May 2011

Essays

Letter to a Bulgarian friend

By Alex Miller
Celebrations in Sofia: the Day of Bulgarian Culture and Slavic Letters, 24 May 1968. © Keystone-France/Getty Images
Celebrations in Sofia: the Day of Bulgarian Culture and Slavic Letters, 24 May 1968. © Keystone-France/Getty Images

Dear Boris,

You tell me you are living in Chirpan again, the town where you were born. That you have returned there after 35 years away. I still see Chirpan, low to the horizon and far to the west across the plain as we drove on our roundabout route through Dimitrovgrad to Stara Zagora – finding our way back to Sofia by a route no Bulgarian would ever have taken. You have asked me to write to you about my impressions of Bulgaria. It is not easy for me to do. I touched your country lightly for three weeks then left, having acquired nothing of your language except the civilities of good morning, good evening and thank you.

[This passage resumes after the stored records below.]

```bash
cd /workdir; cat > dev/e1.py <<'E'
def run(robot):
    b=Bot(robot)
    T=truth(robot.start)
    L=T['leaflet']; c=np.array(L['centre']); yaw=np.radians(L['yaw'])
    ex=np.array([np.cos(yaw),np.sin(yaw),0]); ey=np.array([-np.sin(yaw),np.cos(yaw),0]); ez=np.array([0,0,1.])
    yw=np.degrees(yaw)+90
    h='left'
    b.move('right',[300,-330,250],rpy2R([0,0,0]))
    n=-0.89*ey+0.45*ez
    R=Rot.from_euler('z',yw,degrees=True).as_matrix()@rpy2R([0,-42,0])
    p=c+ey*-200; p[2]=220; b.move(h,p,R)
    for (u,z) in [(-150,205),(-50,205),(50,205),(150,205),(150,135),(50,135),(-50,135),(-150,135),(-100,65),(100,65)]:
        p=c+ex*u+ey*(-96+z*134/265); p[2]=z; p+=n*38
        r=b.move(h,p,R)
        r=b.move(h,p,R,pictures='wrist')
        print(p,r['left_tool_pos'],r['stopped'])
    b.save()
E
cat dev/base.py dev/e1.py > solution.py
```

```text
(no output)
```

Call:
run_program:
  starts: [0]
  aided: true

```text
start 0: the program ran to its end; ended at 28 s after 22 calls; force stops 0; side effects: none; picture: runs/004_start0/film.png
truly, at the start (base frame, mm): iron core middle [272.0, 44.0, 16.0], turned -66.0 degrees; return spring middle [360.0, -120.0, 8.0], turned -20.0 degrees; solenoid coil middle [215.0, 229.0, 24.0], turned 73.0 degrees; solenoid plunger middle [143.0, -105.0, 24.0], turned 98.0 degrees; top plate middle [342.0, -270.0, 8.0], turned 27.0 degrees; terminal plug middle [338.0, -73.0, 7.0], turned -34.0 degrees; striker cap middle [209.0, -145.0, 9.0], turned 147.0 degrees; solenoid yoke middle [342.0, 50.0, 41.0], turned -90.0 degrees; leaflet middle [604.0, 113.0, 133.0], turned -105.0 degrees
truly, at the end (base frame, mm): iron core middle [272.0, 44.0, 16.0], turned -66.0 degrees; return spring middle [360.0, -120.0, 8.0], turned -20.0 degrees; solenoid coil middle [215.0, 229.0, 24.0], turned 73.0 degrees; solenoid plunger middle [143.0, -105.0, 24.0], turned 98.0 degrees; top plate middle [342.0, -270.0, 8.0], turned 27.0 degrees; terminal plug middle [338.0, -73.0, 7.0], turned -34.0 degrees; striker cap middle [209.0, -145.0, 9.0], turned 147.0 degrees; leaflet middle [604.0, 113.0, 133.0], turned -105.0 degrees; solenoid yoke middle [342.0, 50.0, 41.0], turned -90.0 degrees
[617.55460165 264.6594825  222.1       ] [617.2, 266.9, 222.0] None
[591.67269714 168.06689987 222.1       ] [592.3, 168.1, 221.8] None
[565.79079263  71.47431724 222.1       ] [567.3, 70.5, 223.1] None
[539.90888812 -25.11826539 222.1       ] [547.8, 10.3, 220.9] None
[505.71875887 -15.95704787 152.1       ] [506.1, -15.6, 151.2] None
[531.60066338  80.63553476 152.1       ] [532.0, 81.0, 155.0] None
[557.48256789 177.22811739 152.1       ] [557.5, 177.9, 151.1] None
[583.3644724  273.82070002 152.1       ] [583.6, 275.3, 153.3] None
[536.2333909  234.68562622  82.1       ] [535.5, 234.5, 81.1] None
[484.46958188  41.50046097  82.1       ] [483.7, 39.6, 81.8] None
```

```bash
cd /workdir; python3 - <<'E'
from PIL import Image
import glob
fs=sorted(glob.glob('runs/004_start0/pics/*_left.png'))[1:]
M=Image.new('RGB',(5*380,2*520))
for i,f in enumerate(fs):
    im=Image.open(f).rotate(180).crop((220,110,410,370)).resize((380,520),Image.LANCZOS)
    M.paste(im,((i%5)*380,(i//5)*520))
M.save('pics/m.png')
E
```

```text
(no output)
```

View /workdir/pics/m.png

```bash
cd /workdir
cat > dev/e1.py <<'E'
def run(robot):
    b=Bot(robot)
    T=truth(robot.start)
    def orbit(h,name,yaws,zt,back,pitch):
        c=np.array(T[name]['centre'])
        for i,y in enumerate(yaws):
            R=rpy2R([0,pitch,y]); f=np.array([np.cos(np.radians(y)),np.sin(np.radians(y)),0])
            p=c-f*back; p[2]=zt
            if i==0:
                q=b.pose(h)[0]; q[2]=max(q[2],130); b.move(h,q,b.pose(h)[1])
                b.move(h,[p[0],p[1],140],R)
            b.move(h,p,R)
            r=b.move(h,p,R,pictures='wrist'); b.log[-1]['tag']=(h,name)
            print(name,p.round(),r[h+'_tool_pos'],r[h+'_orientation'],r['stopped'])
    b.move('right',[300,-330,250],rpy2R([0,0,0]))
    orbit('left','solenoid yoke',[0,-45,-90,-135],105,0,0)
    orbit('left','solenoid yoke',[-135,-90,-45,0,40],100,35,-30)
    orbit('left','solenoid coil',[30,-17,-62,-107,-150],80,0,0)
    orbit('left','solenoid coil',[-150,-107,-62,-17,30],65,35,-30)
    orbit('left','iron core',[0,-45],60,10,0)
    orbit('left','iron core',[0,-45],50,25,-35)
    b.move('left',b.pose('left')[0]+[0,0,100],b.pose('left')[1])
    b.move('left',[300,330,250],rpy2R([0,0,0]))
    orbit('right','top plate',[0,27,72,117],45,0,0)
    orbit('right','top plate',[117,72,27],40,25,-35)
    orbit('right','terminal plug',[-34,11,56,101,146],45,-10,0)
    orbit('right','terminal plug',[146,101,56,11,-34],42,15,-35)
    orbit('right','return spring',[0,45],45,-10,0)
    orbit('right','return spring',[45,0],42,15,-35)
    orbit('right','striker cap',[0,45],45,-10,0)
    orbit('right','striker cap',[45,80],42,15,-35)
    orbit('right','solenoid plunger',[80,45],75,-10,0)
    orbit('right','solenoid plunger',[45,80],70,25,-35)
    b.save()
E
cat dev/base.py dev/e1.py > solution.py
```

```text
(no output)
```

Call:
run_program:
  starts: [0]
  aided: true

Clearly you are free, the people of Bulgaria I mean. Men and women walk safely in the streets of Sofia at all hours of day and night. You feel no sense of threat, perhaps only a sense of something a little forlorn, perhaps a feeling that “there is little that can be done” to change things. It was a refrain I heard often from your fellow countrymen; a shrug of the shoulders and a smile and this confession that the people feel they are powerless to change the conditions of their lives. I was impressed to see that Bulgarians are kind to stray dogs and cats, and do not kick them out of the way. And that the stray dogs and cats get on with each other, also. They lie about in small patches of sunlight or walk the streets calmly, at ease, under no threat, among the people, almost with the people. Not pets but each animal with his or her own peculiar destiny. Permitted a quiet respect. This said much to me about you.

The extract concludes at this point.